Restaurar no es dejar las cosas bonitas, en la actuación de los 80 se alteró el original

-¿Se siente valorado su gremio?

-Falta un poco de conocimiento sobre lo que es la restauración. Hay ideas preconcebidas que a veces son dañinas para el patrimonio. En los retablos lo vemos muy a menudo. Hacen auténticos destrozos, pintan sobre el original solo con el criterio estético.

-¿Intrusismo?

-Hay mucho. Es una profesión técnica que requiere años de preparación. Soy licenciada en Historia y diplomada en Restauración con la especialidad en Arqueología. En mi profesión no llega con la buena intención. Puede ser muy perjudicial, de hecho.
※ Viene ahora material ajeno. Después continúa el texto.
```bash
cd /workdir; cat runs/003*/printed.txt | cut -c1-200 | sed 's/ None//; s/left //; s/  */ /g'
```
Lo hemos visto en casos famosos, como en el San Jorge de Estella o en el Ecce Homo de Borja, que se ha convertido en un meme. La gente, cuando se ríe, no se da cuenta del problema. Las tallas fueron repintadas por aficionados a las manualidades. Estuvieron a punto de perderse todas las policromías. Una parte ya se perdió.

-¿Tiene mucho trabajo?

-¡Por falta de patrimonio no sería! El de Galicia es ingente. Iglesias, retablos, pinturas, yacimientos arqueológicos... Hay más de mil castros, la mayoría sin excarvar ni conservar. El problema es la falta de inversión.

-Convenza a un escéptico con la importancia de estas restauraciones.

-Son parte de nuestra historia, nos ayudan a comprender más lo que somos hoy en día. Es una maravilla que hayan llegado a nosotros restos arqueológicos o textos como los de Plinio. Son una línea directa con nuestros antepasados, nos unen a ellos.